Mr. Bonner sneered at him. “I guess that means I’ll have to put my wife to work,” he said, looking around him. “There’s always work for women in these places.”

Pa told us how angry he got at what Mr. Bonner said, “You would force your wife to work in a saloon? She is a lady.”

Pa turned around, walked out of the saloon, his hands balled into fists. “I was afraid I would hit him,” Pa told us.

“Poor Lucy,” Ma said. “I wish we could help. He’ll wear her out if she lives long enough.”

“It’s not our business,” Pa said.

The next morning, Pa and Uncle Will went to work early, as usual, but Pa didn’t come home for dinner. Uncle Will explained that Pa had gone on an errand. Late in the day, Pa came to the cabin and said to Ma, Aunt Catherine, and me, “Come with me, all three of you.”

“Whatever for?” Ma asked.

“You’ll see.” Pa led us to the edge of town where several covered wagons were parked. “Wait here,” he said, as he climbed onto the wheel of one and called, “It’s Thomas Hatchett.”

“Go away. Please,” Mrs. Bonner said in a voice so low that we could barely hear her.

“I’ve brought my wife and my sister-in-law, and Emmy Blue, too.”

“No. I can’t see them.”

Ma gestured for Pa to get down, then she stepped onto the wagon spoke and said, “Lucy, it’s Meggie.”

“No.”

That didn’t stop Ma. She climbed into the wagon and exclaimed, “Why, the monster! What has he done to your arm?”

“I fell.”

“No, he pushed you, or worse. And what about the fresh bruises? Oh. Lucy, come with us. Surely anything is better than this.”

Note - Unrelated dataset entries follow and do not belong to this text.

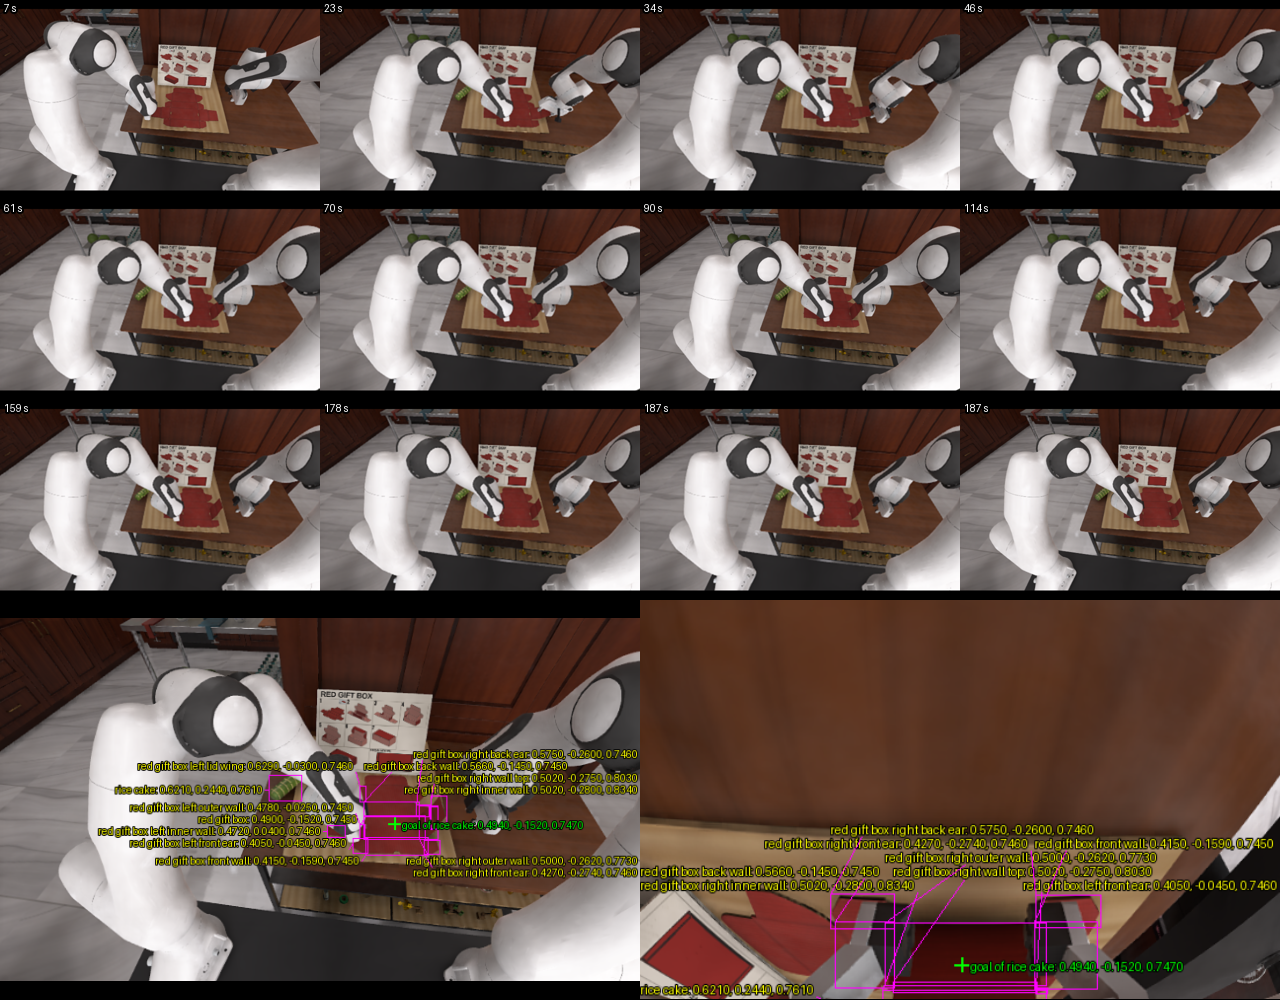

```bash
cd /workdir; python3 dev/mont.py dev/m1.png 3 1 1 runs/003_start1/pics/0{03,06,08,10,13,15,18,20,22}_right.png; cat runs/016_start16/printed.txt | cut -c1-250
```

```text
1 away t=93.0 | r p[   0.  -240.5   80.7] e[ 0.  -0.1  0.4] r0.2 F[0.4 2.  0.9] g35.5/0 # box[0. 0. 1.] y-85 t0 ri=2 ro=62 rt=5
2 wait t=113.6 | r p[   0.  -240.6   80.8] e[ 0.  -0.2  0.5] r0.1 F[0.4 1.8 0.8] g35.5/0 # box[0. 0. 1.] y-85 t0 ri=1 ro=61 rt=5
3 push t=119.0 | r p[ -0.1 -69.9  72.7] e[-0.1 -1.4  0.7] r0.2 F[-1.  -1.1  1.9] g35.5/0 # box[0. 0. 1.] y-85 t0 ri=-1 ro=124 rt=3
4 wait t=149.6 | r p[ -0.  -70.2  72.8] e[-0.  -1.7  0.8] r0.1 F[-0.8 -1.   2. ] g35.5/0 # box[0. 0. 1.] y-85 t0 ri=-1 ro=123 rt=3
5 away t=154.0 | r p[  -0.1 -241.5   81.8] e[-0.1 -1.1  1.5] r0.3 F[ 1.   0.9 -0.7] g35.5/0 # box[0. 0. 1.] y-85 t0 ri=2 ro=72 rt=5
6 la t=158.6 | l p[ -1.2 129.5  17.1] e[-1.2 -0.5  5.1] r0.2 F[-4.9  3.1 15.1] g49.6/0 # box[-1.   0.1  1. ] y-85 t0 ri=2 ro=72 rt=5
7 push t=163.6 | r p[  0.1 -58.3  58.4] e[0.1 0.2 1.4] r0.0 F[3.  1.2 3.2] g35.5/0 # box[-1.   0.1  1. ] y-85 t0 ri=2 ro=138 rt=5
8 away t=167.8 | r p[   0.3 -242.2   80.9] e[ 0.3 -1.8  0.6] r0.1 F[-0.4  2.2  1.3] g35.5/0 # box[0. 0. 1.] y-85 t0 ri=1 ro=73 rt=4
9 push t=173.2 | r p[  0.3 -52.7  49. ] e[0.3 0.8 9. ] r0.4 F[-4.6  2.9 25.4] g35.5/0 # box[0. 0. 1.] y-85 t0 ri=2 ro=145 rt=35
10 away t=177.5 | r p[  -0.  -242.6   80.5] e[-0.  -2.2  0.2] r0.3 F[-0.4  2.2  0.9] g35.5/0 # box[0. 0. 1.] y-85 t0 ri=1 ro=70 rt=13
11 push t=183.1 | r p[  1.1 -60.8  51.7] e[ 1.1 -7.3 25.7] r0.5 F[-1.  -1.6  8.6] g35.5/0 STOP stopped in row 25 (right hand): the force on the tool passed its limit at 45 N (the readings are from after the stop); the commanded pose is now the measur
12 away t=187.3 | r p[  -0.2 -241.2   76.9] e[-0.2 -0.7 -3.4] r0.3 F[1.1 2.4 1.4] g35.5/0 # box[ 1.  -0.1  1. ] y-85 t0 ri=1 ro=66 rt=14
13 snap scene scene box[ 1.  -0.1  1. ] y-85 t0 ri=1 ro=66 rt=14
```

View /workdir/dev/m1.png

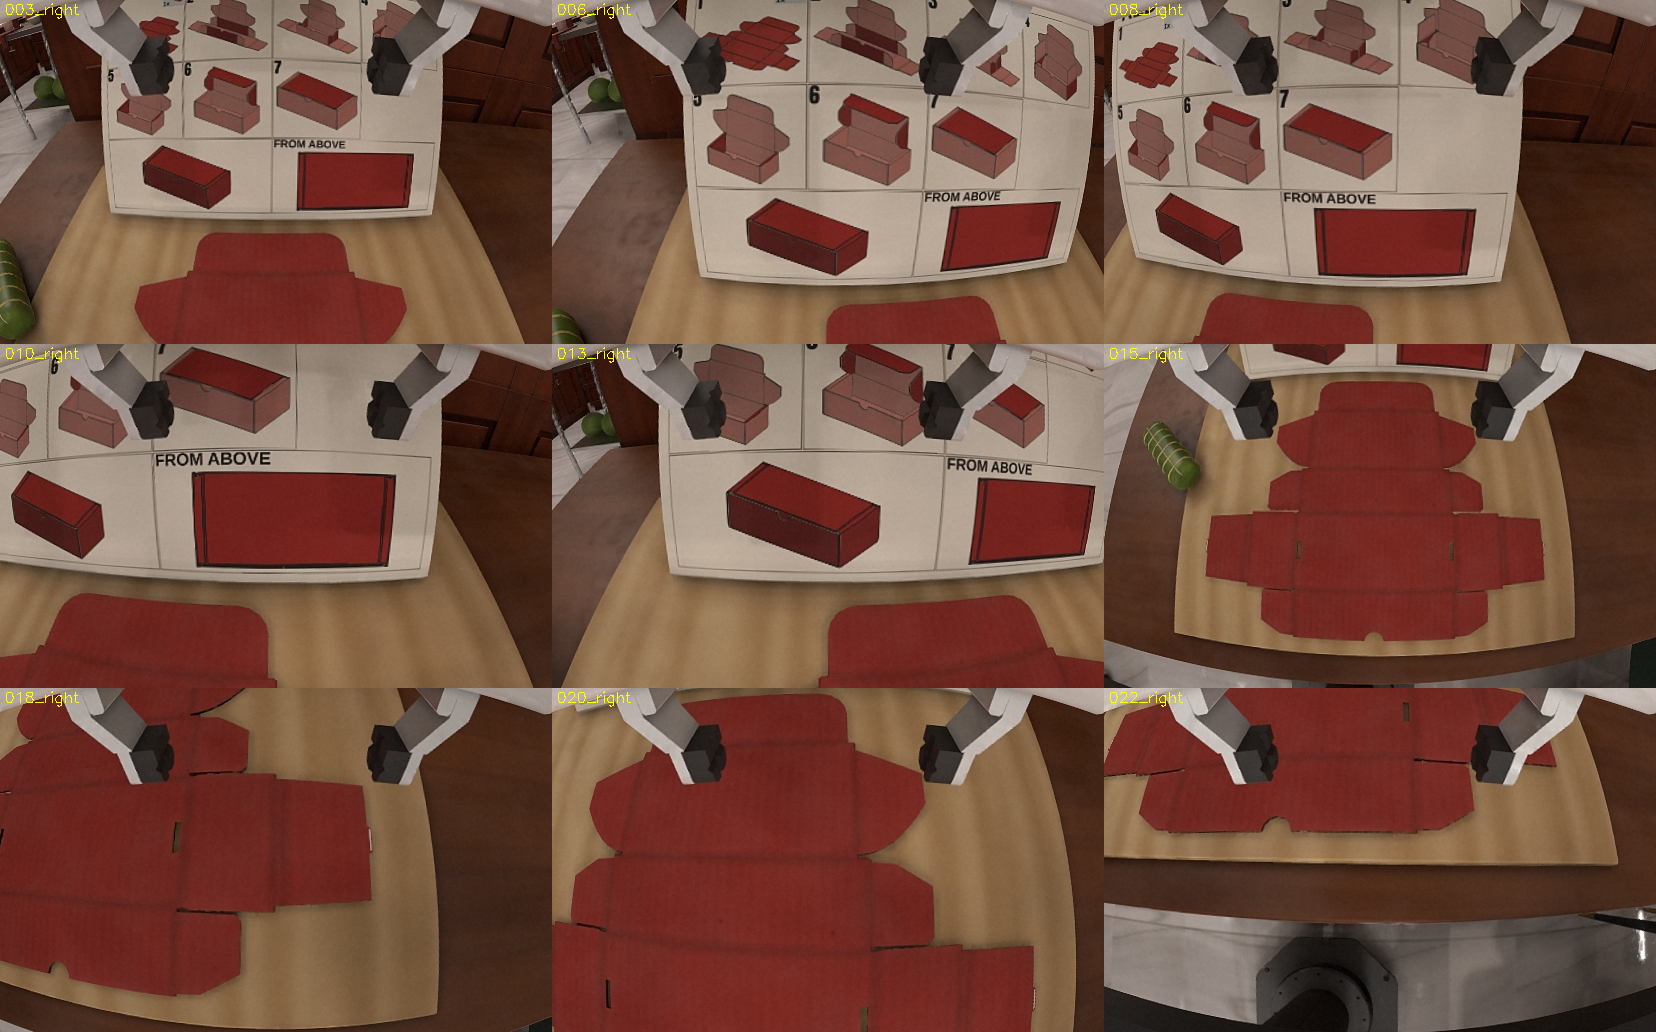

“Where could I go? I’d be disgraced,” Mrs. Bonner said.

“You could go with us. We will take you in. And, disgraced? This is Golden. People in Colorado Territory are not so taken with convention as they were back home. I’ve learned that already. They would know your husband’s treatment of you is not your fault.”

Ma drew Mrs. Bonner to the edge of the wagon. As Mrs. Bonner came into the sunlight, she bumped her arm against her side and winced.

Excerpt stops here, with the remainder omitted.